I'm not sure if I've written it down anywhere, but I'd like to remove the dependency of ECDSA on ASN1 altogether. Parsing and writing a SEQUENCE of two INTEGERs can be done with ad hoc code. Likewise for what little ASN1 the RSA module uses. And then asn1*.o can move out of libmbedcrypto and libpsacrypto, and into libmbedx509 where it belongs.
I completely agree with you. ASN.1 isn't crypto (and there was a time when every two or three weeks, there was a bug in ASN.1 parsing). But I don't know where to draw the line between raw public keys and PEM/DER/PKCS#8, for example.
PKCS#8 is "obviously" about parsing ASN.1 and is practically X.509, not crypto. That is, until you throw PKCS#12 into the mix. Because if you have crypto in its own process/partition/enclave, and it needs to decrypt private keys without extruding the password or the private key, it needs to do the parsing of the encrypted private key, and that gets a bit complex for ad hoc ASN.1 parsing.Right. Also maintainable code and minimal code size, because minimal code size comes from letting the application developer #ifdef out everything that they don't care about, but this is a nightmare to test. It's one of the topics we're thinking about for Mbed TLS 3 and beyond.
In general, Mbed TLS is primarily targeted at embedded systems, and is likely to privilege 1. security (including side channel resistance) and 2. code size. This doesn't mean that we don't care about performance, just that it isn't our top priority.

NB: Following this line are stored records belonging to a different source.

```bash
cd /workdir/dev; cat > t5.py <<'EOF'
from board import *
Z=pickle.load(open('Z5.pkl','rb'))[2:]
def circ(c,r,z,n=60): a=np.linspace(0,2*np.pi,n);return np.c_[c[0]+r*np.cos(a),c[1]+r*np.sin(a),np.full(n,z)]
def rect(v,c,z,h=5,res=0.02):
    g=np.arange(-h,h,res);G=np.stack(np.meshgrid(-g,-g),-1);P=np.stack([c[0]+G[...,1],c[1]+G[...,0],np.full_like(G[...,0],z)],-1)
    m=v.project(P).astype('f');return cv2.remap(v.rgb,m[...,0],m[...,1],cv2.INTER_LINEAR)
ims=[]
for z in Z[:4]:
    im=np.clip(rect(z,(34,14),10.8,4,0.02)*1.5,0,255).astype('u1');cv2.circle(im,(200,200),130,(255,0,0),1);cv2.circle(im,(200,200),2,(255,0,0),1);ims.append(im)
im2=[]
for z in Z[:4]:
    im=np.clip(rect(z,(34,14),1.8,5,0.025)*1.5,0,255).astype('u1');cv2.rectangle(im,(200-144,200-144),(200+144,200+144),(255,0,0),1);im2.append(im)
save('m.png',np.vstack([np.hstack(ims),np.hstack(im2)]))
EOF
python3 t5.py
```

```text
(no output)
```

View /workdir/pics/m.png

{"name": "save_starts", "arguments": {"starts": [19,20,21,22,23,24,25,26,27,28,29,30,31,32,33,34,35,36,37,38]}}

I hope I haven't been misunderstood. We choose mbedTLS in the first place because of its modular structure. I wouldn't have had a chance to port all the crypto of OpenSSL, for example, to my SoC. There is a fine balance between performance and simplicity/maintainability/portability.
Oh, the ability to select exactly which algorithms to include in a build is definitely here to stay. But do we really need 4 different ways to build aes.c with different ROM/RAM/speed/security compromises, not counting the ability to make some parts optional? And the ability to choose a faster or smaller SHA-256, and _independently_ the same ability for SHA-512? Should we have generic ECC code that's instantiated with specific curves at runtime, or should we have specialized code for each curve, which is better for applications that use a single curve but bloats the code for applications that include all the curves (such as devices where the crypto code lives in a separate partition that is signed by the manufacturer)? Is a 10% speed gain on ECDSA signature on Cortex-M3 worth a 10% size increase of ecdsa.o? Those are choices where we don't have an obvious answer.